Computer vision engineers enable machines to extract information from images and videos. Their work is transforming industries. It’s enhancing security systems, healthcare diagnoses, interactive entertainment, and augmented reality.
You must craft a great job description to find the best candidates for this highly specialized role. But this involves accurately conveying the technical skills, soft skills, and industry-specific knowledge required for the role – a difficult task.
We can help simplify this process. In this article, we explain the main skills to focus on and mistakes to avoid while writing a computer vision engineer job description.
A computer vision engineer develops algorithms and systems that enable computers to understand visual data, including images and videos.
Using machine learning and artificial intelligence, they craft software that can recognize patterns, objects, and scenes.
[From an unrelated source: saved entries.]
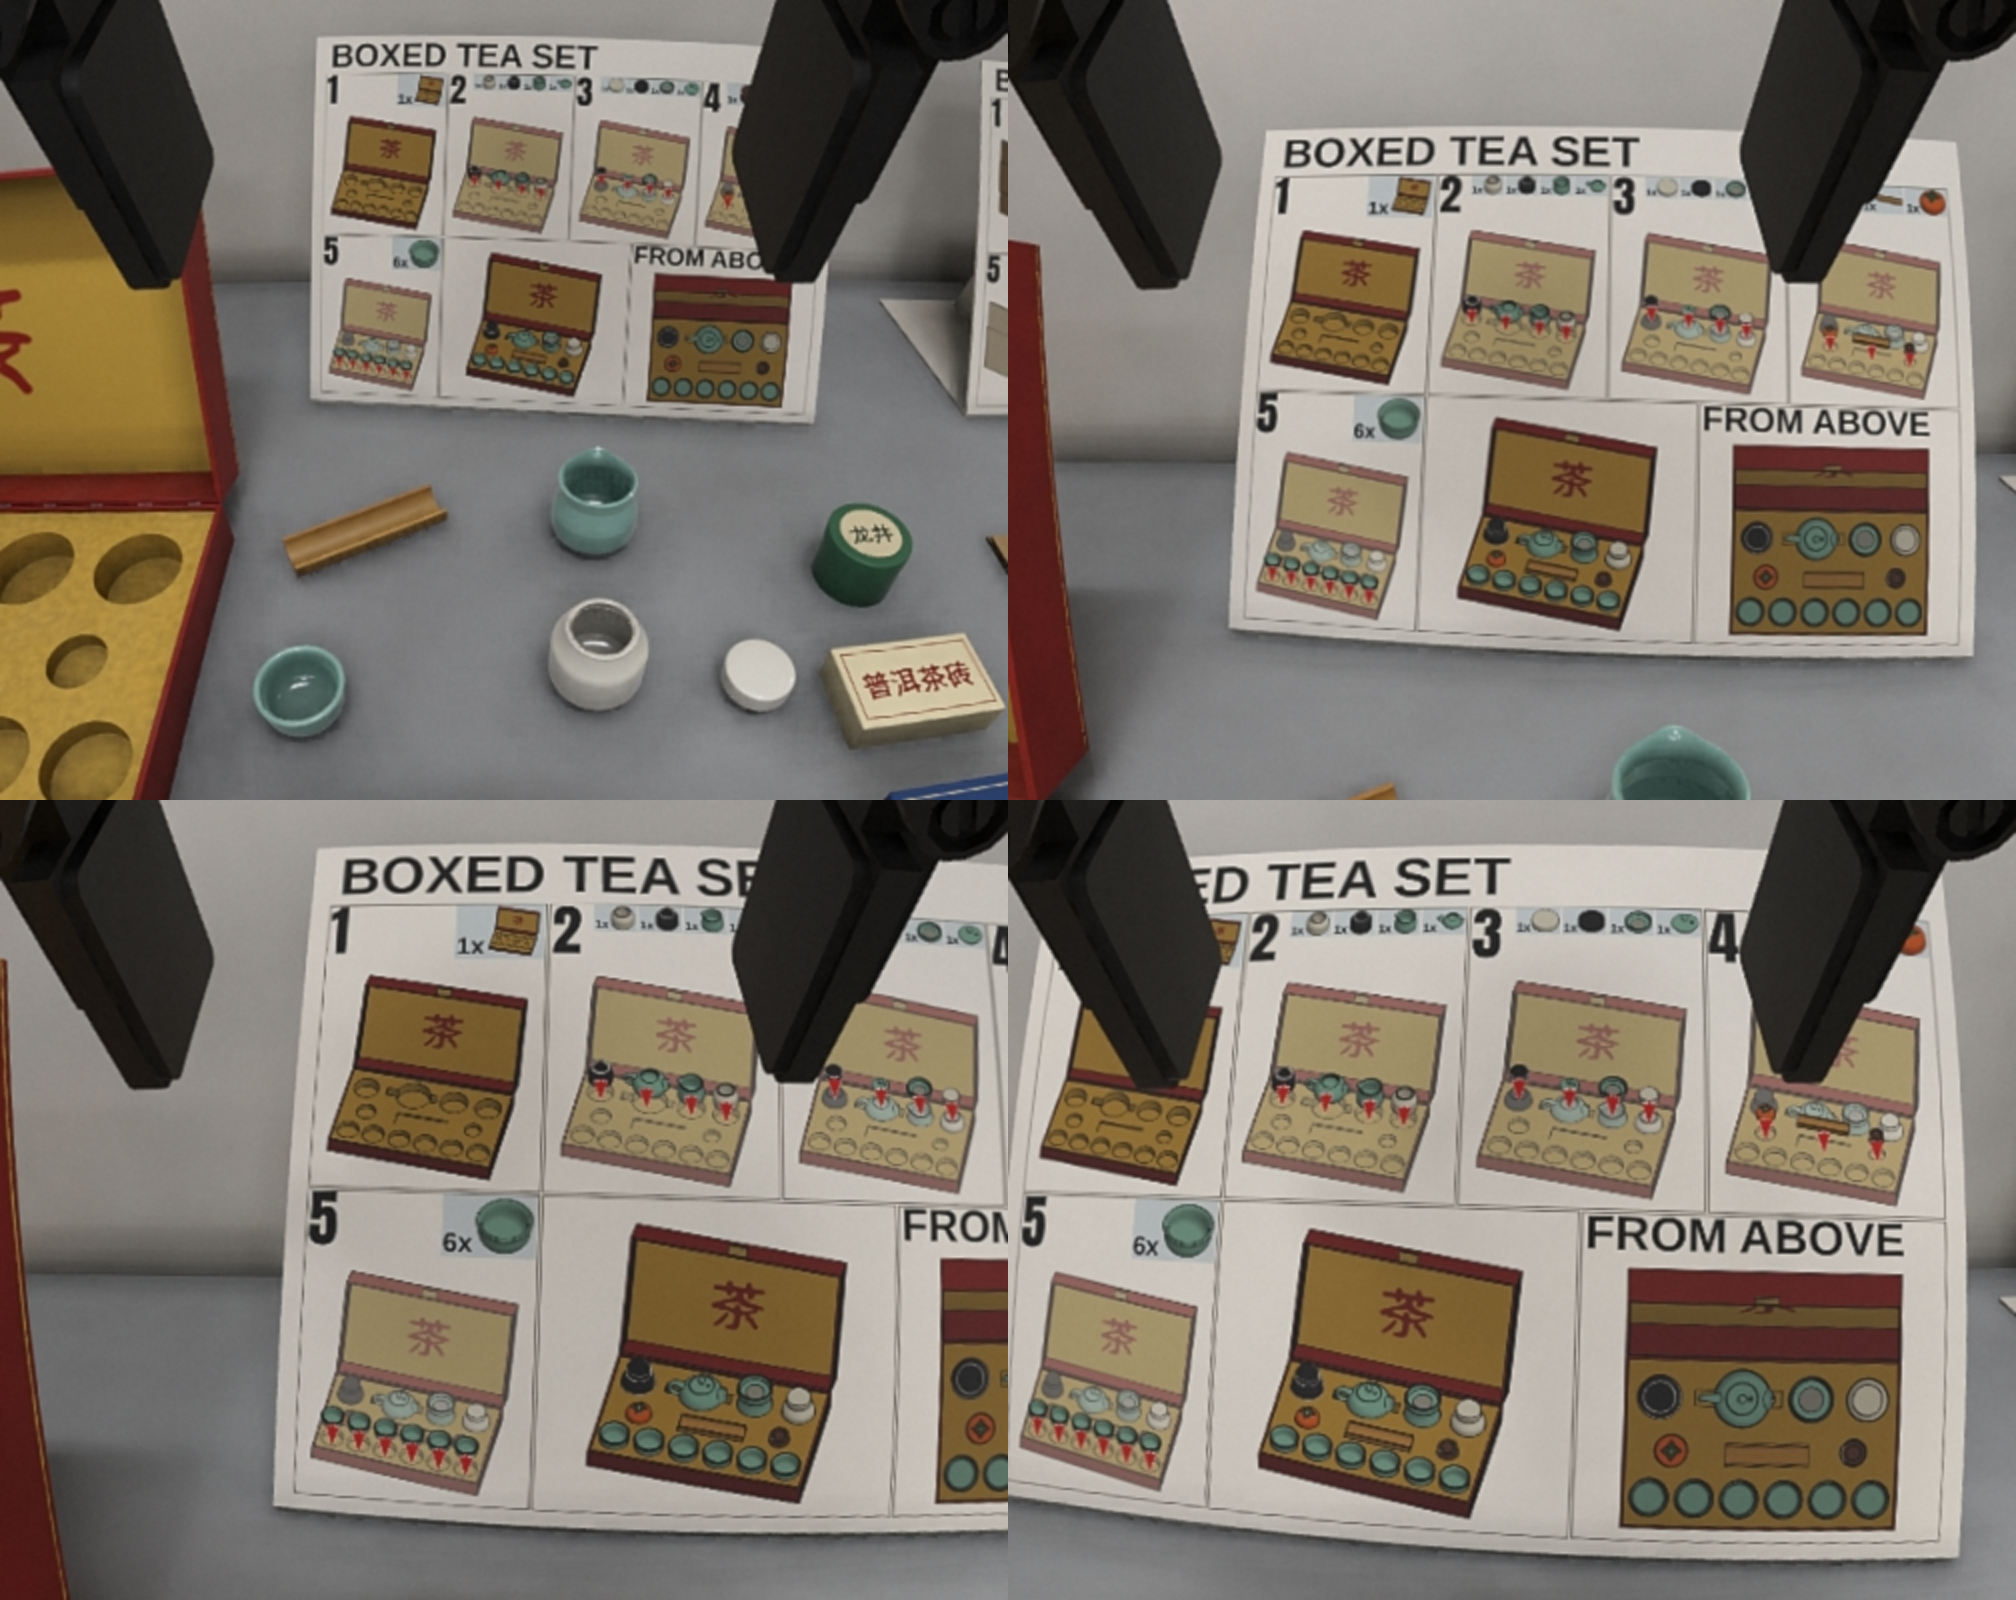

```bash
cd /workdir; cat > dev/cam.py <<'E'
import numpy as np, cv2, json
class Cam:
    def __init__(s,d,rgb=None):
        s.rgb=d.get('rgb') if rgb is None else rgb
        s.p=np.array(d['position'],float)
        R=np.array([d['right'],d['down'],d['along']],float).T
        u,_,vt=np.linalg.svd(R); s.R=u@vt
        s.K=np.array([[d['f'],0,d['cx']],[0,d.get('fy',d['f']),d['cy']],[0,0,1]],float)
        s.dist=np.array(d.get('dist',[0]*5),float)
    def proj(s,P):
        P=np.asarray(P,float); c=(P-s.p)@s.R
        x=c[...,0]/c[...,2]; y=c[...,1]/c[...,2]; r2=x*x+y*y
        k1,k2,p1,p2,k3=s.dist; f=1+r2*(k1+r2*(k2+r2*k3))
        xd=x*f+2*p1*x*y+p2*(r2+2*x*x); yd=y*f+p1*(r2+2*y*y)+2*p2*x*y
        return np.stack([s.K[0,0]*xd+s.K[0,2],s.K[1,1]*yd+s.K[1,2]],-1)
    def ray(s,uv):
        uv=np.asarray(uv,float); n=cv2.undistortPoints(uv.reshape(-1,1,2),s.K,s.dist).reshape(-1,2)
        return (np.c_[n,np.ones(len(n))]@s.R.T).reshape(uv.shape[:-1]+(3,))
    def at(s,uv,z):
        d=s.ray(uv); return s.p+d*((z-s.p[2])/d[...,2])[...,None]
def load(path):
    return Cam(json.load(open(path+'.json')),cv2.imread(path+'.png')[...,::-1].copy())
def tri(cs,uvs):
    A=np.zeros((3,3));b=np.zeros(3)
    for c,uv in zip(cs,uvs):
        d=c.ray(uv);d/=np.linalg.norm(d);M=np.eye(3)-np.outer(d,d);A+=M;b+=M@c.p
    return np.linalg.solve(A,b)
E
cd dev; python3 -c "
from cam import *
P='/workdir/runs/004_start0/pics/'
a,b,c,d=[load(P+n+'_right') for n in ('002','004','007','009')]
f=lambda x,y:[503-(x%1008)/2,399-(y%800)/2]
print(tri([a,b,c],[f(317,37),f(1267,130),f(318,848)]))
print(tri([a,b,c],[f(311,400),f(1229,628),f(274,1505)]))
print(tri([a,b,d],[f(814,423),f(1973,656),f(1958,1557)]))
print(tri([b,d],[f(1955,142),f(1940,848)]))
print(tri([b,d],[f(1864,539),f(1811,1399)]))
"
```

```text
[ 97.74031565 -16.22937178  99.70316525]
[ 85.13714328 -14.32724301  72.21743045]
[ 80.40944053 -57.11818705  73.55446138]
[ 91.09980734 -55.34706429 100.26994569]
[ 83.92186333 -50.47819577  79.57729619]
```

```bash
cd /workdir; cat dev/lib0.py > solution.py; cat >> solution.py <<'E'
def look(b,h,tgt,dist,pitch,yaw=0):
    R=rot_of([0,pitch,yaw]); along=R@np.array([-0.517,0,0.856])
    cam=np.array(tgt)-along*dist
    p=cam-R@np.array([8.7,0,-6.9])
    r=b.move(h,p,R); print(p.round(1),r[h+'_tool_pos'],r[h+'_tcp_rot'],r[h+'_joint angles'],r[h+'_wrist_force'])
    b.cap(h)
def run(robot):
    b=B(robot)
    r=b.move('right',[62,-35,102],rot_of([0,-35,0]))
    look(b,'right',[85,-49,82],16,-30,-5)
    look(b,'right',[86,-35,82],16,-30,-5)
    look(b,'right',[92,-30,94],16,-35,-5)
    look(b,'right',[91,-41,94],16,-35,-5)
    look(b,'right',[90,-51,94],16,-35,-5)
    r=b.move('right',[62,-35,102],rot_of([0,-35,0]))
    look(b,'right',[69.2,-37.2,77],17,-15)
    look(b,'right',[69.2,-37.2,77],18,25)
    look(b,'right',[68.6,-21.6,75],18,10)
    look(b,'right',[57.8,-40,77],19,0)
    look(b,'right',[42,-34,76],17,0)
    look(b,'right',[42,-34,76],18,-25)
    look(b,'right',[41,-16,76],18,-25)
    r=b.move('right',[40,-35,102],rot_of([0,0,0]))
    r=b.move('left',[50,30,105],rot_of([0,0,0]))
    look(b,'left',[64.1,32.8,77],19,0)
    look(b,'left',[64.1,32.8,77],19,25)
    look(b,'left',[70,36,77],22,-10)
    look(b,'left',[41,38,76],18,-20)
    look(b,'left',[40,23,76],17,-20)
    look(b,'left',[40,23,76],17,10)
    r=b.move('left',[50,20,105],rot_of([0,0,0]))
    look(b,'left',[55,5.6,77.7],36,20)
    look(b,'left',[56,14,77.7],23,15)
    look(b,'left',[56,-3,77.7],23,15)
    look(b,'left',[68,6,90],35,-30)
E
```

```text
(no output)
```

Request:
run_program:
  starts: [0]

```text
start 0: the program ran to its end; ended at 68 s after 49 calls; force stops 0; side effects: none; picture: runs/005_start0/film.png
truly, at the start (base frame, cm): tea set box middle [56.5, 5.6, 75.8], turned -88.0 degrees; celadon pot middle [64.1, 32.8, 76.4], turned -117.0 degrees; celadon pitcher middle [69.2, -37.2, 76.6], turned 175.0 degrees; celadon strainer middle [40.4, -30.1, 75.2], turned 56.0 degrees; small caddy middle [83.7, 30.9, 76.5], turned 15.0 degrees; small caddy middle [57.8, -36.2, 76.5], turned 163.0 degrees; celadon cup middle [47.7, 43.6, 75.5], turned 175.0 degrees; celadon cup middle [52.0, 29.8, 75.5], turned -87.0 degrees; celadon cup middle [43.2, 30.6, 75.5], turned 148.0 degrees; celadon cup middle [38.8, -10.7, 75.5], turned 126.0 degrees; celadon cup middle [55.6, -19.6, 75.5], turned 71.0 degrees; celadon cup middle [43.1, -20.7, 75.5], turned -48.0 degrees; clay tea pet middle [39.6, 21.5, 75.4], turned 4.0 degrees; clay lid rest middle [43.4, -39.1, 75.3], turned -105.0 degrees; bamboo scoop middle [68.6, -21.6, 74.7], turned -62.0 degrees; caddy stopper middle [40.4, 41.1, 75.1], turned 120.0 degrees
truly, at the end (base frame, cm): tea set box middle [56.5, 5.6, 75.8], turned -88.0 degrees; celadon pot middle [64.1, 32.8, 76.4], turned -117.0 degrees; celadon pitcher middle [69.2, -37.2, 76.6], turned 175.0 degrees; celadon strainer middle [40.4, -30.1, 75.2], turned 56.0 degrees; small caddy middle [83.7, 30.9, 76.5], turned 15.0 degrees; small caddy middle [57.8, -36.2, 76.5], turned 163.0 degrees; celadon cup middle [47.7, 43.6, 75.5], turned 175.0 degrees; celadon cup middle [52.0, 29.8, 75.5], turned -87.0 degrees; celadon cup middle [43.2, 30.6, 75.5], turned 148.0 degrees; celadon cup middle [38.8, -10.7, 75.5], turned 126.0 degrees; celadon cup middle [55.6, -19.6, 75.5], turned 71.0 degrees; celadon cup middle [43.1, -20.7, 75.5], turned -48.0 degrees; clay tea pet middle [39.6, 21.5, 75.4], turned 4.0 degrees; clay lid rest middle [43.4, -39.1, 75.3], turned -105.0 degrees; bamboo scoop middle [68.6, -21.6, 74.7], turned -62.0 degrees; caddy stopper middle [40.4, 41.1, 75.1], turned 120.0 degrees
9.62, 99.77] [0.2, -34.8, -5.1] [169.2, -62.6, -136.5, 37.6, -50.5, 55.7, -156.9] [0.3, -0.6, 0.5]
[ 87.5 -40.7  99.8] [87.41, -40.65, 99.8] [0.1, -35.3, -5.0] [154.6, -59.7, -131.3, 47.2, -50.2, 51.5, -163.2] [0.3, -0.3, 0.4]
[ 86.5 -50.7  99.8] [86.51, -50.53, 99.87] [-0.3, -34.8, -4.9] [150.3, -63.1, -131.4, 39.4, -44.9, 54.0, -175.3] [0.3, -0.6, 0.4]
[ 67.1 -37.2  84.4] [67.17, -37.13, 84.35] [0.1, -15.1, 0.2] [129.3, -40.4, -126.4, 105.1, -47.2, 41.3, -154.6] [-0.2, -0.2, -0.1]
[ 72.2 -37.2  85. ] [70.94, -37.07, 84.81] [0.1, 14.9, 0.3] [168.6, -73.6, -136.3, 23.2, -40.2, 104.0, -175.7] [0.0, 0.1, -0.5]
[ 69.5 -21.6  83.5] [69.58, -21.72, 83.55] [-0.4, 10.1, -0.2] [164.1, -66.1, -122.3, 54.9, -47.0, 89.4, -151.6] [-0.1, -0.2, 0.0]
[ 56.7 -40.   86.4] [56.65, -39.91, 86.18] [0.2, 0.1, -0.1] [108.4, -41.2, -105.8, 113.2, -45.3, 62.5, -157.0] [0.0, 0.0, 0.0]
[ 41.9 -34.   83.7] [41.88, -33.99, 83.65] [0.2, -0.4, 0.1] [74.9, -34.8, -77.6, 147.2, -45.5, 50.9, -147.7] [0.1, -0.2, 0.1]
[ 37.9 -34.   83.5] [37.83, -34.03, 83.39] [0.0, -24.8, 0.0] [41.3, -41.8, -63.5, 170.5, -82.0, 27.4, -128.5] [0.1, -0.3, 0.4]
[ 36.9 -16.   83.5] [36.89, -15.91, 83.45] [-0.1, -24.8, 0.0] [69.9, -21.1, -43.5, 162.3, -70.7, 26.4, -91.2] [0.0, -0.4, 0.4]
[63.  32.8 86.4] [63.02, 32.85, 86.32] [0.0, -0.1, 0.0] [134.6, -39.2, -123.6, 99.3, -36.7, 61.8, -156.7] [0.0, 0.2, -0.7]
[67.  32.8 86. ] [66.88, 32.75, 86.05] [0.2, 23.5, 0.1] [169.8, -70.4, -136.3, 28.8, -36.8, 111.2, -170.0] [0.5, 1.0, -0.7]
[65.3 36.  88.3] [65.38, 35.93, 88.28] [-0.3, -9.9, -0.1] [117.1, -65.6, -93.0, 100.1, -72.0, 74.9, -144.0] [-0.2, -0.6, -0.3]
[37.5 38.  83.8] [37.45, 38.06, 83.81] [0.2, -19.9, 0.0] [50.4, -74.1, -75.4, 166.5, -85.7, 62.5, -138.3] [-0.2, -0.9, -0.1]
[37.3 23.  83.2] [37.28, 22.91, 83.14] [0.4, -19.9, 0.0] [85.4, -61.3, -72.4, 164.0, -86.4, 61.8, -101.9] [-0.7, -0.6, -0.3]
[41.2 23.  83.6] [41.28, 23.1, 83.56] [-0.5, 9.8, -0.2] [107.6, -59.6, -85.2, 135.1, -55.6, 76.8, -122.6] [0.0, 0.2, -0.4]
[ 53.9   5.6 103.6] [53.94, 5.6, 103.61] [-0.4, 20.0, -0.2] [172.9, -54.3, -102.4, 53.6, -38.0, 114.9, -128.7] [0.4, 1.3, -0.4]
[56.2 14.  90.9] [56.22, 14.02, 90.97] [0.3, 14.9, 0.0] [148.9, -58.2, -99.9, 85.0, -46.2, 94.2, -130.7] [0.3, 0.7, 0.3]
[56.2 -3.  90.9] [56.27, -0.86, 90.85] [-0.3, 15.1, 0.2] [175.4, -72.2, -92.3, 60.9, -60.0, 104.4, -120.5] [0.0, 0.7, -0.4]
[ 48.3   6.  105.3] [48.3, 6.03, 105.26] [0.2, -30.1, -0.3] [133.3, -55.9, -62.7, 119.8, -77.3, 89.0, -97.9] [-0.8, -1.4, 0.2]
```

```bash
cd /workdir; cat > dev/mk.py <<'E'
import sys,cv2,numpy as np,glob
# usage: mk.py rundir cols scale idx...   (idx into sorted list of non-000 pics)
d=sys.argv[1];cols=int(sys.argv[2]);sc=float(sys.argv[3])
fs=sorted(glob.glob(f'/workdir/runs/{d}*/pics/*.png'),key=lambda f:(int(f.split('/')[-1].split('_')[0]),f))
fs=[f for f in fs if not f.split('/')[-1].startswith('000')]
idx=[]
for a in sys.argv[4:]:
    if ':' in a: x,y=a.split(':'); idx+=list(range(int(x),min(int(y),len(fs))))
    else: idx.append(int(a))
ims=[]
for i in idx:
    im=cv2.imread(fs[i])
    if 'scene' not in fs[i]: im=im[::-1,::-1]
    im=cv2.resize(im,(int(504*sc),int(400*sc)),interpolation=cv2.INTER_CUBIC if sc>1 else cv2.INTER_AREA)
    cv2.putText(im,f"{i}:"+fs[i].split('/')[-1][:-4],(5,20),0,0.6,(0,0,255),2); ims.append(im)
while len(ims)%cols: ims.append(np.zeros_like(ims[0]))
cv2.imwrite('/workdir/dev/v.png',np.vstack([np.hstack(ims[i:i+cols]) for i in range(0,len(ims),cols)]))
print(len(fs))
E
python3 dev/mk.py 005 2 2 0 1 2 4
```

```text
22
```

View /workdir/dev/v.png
This technology powers various applications, including facial recognition systems, augmented reality, and autonomous vehicles.
By extracting useful information from visuals, computer vision engineers bridge the gap between human vision and machine perception.
Here are some must-have skills for a computer vision engineer.
Proficiency in programming languages including Python, C++, or Java, focusing on algorithms and data structures applied explicitly in computer vision projects
Knowledge of machine learning and deep learning frameworks, including TensorFlow or PyTorch
Knowledge of neural networks – especially convolutional neural networks (CNNs)
Understanding of image processing techniques – including filtering, edge detection, and image segmentation– for manipulating images
Familiarity with computer vision libraries, like OpenCV or Dlib, for developing and implementing vision-based models
Mathematical skills in linear algebra, calculus, and statistics for algorithm development and data analysis
Knowledge of sensor fusion for integrating data from multiple sensors (cameras, LiDAR, and so on) to create comprehensive visual understanding systems
Problem-solving abilities for determining innovative solutions to the complex problems common to computer vision engineering – such as dealing with low-light conditions or addressing issues with object detection
Attention to detail for ensuring precision in coding and model training – and enhancing the accuracy and reliability of computer vision applications
Collaborative skills for working effectively with data scientists, software developers, and project managers
Adaptability, including a willingness to stay updated with the rapidly evolving field of computer vision and learn new techniques and technologies as they emerge
Communication skills for explaining technical project requirements, progress, and outcomes to non-technical stakeholders
Follow these four best practices to create a detailed computer vision engineer job description. This will help you attract candidates with the right mix of skills and knowledge. Plus, it will give them a realistic understanding of the role.
Detail the specific computer vision challenges your company aims to solve, such as enhancing object detection algorithms for crowded scenes or improving the accuracy of real-time motion tracking systems.
This helps candidates understand the scope of tasks they’ll be working on.
Here’s what this could look like: “Candidates will tackle advanced object detection challenges in dynamic environments, aiming to double our system’s accuracy in identifying and tracking moving objects.”
Clearly mention the specialized knowledge that’s crucial for the candidate’s success. This could include expertise in 3D computer vision techniques, familiarity with deep learning approaches for image classification, or knowledge of specific datasets relevant to your projects – for example, satellite data.
For example, you might say something like this: “Applicants must possess deep knowledge of 3D reconstruction techniques and know how to work with simultaneous localization and mapping (SLAM) algorithms.”
Indicate how the role integrates computer vision technology with other key technologies, such as Internet of Things (IoT) devices, robotics, or augmented reality systems. This shows candidates the interdisciplinary nature of the work and the breadth of skills they can develop.
For instance, a job description might say, “The selected candidate will design computer vision systems that integrate seamlessly with our IoT ecosystem, enabling smarter home security solutions.”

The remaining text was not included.